A mulher pensou por pouco tempo, então começou a falar para o rio e sua luz, esperando que a criatura a escutasse. A cumprimentou, se apresentou e elogiou a magia, o brilho, o calor. Então, como se soubesse exatamente o que dizer, se explicou: voltava lá todos os dias desde que a viu, porque admirava. Ia sempre sozinha, pois não saberia como explicar o brilho para ninguém e sabia que sua reação de fascínio poderia ser julgada por muitos.

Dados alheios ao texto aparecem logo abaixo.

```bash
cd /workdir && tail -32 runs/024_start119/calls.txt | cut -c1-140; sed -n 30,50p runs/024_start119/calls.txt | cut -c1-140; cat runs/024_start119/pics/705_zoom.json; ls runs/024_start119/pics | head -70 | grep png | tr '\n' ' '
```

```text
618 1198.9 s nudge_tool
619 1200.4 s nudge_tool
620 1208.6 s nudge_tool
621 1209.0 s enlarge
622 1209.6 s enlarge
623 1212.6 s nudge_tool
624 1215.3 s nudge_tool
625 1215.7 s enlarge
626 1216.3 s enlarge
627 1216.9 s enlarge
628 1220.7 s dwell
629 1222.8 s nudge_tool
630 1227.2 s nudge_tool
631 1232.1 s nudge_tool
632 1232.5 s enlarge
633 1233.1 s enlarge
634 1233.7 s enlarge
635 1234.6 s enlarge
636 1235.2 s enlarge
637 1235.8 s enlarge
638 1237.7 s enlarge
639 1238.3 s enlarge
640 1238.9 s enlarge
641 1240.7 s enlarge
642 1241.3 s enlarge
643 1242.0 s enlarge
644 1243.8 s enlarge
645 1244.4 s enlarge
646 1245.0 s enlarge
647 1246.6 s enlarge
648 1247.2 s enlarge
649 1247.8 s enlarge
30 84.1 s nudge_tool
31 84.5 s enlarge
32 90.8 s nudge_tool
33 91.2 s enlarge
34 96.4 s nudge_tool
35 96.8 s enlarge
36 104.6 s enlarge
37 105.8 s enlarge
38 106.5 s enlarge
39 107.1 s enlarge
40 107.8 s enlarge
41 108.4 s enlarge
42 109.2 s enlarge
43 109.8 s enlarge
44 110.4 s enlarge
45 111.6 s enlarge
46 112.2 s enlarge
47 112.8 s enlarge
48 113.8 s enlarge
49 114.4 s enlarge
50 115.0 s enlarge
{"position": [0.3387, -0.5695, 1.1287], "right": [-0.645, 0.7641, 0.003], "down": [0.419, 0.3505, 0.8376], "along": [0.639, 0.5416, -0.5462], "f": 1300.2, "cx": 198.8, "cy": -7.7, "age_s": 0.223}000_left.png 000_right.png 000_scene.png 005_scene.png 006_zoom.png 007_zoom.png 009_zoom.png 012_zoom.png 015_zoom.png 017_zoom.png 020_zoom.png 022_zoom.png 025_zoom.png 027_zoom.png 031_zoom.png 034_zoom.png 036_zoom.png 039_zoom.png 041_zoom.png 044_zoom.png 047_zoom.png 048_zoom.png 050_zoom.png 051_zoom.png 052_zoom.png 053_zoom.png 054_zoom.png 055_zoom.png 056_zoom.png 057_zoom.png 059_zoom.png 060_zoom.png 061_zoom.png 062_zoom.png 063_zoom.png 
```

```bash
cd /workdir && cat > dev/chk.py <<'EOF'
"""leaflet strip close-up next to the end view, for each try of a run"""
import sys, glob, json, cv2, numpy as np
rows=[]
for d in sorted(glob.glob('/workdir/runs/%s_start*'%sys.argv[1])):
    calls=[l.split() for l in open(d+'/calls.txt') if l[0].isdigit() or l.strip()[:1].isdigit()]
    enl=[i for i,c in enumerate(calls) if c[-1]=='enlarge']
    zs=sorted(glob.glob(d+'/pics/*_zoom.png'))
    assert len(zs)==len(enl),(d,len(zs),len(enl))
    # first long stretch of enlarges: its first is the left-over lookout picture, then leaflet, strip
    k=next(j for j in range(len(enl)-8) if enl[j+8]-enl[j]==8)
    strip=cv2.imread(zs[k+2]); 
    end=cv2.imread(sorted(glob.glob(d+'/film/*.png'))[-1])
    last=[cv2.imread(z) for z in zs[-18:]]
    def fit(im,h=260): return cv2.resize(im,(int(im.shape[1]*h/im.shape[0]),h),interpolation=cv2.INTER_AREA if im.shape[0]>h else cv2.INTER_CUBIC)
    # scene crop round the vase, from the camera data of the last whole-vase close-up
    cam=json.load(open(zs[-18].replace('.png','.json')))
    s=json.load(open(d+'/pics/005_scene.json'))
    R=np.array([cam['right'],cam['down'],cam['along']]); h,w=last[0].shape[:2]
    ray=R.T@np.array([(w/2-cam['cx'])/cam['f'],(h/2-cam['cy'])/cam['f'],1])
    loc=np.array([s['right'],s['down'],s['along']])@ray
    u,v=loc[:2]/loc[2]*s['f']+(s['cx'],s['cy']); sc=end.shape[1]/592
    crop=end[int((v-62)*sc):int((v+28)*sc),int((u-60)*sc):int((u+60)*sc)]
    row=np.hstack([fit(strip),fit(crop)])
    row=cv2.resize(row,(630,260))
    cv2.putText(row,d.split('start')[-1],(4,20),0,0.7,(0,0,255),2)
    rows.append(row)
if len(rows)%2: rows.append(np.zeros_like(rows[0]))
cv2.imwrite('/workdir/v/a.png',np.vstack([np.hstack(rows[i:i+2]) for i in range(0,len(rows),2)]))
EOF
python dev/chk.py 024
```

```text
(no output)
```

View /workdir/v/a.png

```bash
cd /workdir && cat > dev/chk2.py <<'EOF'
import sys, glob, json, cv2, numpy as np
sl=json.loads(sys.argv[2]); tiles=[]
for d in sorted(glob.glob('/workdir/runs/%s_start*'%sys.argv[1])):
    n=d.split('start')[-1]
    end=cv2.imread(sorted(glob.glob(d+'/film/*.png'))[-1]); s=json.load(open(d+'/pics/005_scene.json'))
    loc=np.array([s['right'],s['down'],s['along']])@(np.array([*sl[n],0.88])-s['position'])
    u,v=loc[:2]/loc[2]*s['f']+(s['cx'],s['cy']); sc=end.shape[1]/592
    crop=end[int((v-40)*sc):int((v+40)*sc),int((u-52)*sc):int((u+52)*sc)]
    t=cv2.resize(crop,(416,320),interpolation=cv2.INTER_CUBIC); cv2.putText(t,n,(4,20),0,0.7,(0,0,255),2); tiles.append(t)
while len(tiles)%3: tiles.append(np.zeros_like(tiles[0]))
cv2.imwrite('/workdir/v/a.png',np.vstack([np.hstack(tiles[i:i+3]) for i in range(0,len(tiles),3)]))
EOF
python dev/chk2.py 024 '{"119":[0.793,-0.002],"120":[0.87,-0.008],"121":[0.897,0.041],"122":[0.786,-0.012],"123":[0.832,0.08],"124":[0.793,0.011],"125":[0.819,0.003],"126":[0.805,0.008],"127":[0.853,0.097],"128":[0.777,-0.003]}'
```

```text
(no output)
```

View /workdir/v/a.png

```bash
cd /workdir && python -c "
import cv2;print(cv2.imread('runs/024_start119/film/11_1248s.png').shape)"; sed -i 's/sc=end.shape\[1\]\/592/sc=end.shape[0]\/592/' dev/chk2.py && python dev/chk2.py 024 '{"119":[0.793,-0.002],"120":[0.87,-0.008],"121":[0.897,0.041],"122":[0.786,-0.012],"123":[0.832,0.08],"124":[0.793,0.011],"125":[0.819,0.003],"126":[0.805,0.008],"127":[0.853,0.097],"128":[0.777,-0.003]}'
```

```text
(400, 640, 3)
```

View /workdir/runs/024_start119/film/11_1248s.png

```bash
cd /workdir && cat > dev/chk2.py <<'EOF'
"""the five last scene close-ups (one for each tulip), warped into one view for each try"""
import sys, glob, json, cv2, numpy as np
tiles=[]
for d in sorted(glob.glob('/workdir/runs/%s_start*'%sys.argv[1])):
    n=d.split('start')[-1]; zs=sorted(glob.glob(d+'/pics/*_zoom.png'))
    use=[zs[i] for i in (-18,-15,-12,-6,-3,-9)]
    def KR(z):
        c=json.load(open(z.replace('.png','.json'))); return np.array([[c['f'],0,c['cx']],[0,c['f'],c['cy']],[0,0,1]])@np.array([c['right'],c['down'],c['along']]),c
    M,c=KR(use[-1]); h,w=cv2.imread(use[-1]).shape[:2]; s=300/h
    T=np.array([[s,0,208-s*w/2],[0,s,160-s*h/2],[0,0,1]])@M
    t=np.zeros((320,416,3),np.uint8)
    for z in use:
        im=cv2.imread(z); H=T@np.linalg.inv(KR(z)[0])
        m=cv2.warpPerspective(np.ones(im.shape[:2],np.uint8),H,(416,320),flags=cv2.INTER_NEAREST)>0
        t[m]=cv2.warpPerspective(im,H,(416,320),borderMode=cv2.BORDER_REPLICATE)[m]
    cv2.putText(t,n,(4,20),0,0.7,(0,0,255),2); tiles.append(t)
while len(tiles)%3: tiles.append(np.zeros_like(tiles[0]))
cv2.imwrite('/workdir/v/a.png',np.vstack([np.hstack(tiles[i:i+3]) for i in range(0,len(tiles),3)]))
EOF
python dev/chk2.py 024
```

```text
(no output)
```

Além do medo do que poderia acontecer com o brilho, com o lugar e com si mesma. Teresa conhecia a malícia de alguns dos homens.

A cobra-de-fogo escutava e a compreendia, pois sua magia ia para além das chamas. Foi, então, para a superfície. Teresa observava em silêncio a luz se aproximando, sentia o calor intensificar e seu coração acelerar.

Boitatá colocou sua cabeça para fora da água, olhou com seus olhos verdes para os olhos escuros de Teresa e se aproximou. A cumprimentou mostrando sua língua partida ao meio, e então cantou a sua história.